121 S.W.2d 200, 234 Mo. App. 792, 1938 Mo. App. LEXIS 90
CourtMissouri Court of Appeals
DecidedNovember 8, 1938
StatusPublished

This text of 121 S.W.2d 200 (Daniel & Henry Co. v. F. Bierman & Sons Metal & Rubber Co.) is published on Counsel Stack Legal Research, covering Missouri Court of Appeals primary law. Counsel Stack provides free access to over 12 million legal documents including statutes, case law, regulations, and constitutions.

Bluebook
Daniel & Henry Co. v. F. Bierman & Sons Metal & Rubber Co., 121 S.W.2d 200, 234 Mo. App. 792, 1938 Mo. App. LEXIS 90 (Mo. Ct. App. 1938).

Opinion

*794 BECKER, J.

Plaintiff company began its action on March 24, 1932, by filing a petition in a justice of the peace court in the city of St. Louis, where it alleged an indebtedness due it from the defendant in the sum of $427.72, “for premiums on workmen’s compensation insurance for policies of said insurance issued by plaintiff to defendant. ’ ’

Defendant by way of answer filed a general denial and a counterclaim, which, in light of the questions raised here on appeal, we need not set out.

From a judgment rendered July 25, 1933, in favor of plaintiff and against defendant on plaintiff’s petition, and against defendant on its counterclaim, defendant in due course appealed to the circuit court, defendant filing and having approved the necessary statutory appeal bond.

It is conceded that shortly before September, 1936, the surety on the appeal bond lost all of his property by foreclosure and became insolvent. On September 22, 1936, counsel for plaintiff filed a motion to dismiss the appeal from the justice court on the ground that the surety on the bond “had not sufficient property to be qualified as a signer on a bond in the amount stated or in any amount. ’ ’

The motion to dismiss was sustained and defendant’s appeal from the justice court dismissed. Defendant in due course appeals and presents here two questions for our determination: First, whether or not the circuit court, in a case pending on appeal from a justice court, wherein an original appeal bond has been given in proper form and executed by a solvent surety and approved by the justice of the peace, has jurisdiction to require the giving of a new or additional bond upon the surety on the bond thereafter becoming insolvent; second, whether or not the petition or statement filed in the justice court stated facts sufficiently definite and specific to apprise the defendant of the nature of the claim against him, and to operate as a bar to another action on the same demand.
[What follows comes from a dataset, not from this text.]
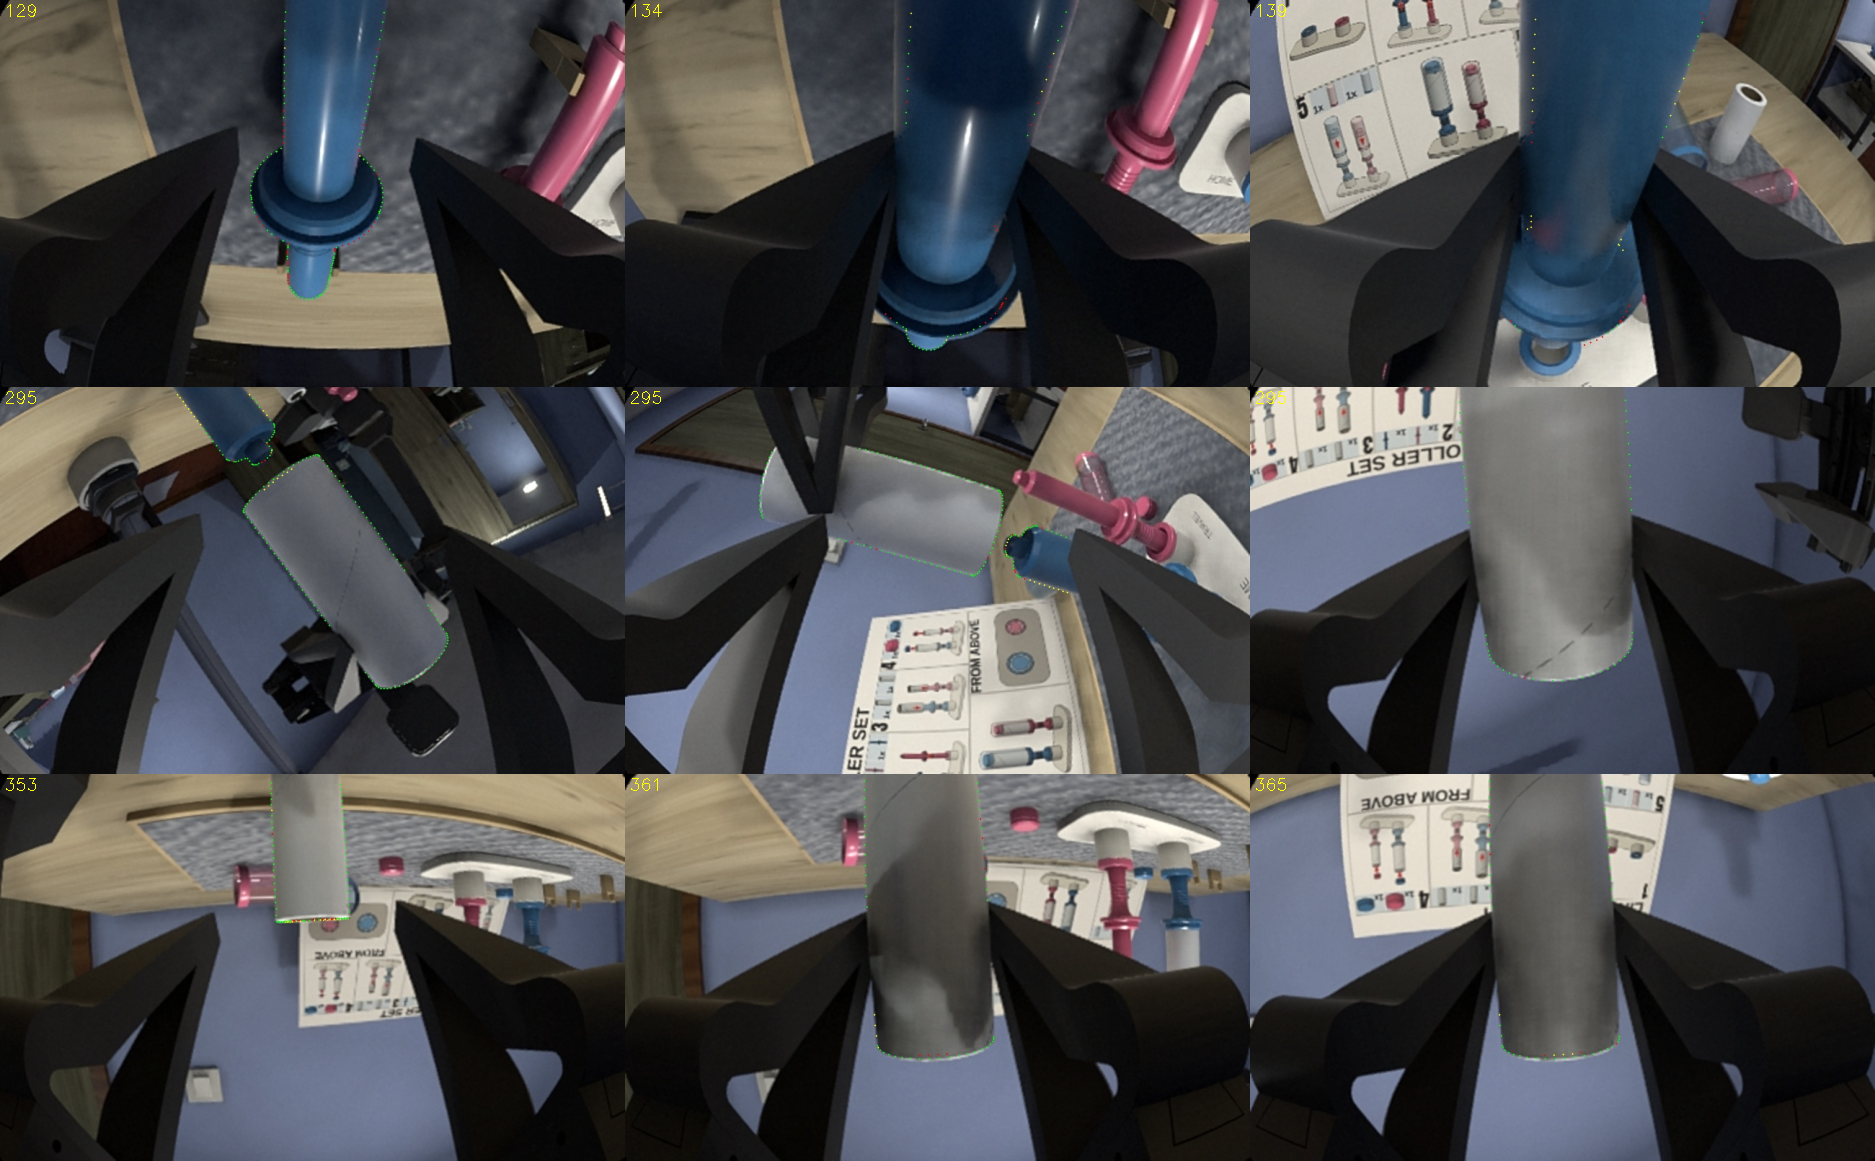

In support of the contention that the circuit court had no jurisdiction to require defendant to furnish an additional bond, since it is admitted that the bond as originally given was a valid and proper one, the defendant here argues that the appellate jurisdiction of the circuit court in cases originating in justice courts is purely derivative and statutory, and since there is no specific statute authorizing the circuit court to require a new bond, where the one originally given was valid, the circuit court has no inherent power to do so.

Section 22 of Article 6, of the Constitution of Missouri, relating, among other things, to the jurisdiction of the circuit court, provides *795 that the circuit court shall have concurrent jurisdiction with, and appellate jurisdiction from inferior tribunals and justices of the peace as is or may be provided by law.

Article 7, chapter 10, Revised Statutes of Missouri, 1929, provides for appeals to the circuit court from judgments rendered by a justice of the peace, and the proceedings thereon. Among the prerequisites required for taking an appeal from the justice court to the circuit court is that the parties seeking the appeal shall file an affidavit and an appeal bond; and section 2353, Revised Statutes of Missouri, 1929 (Mo. Stat. Ann., see. 2353, p. 2455), provides that “no appeal allowed by a justice shall be dismissed for want of an affidavit or recognizance, or because the affidavit or recognizance made or given is defective or insufficient, if the appellant or some person for him will, before the motion to dismiss is determined, file in the appellate court the affidavit required, or enter into such recognizance as he' ought to have entered into before the allowanc of the appeal, and pay all costs that shall be incurred by reason of such defect or omission, with respect to such affidavit or recognizance.”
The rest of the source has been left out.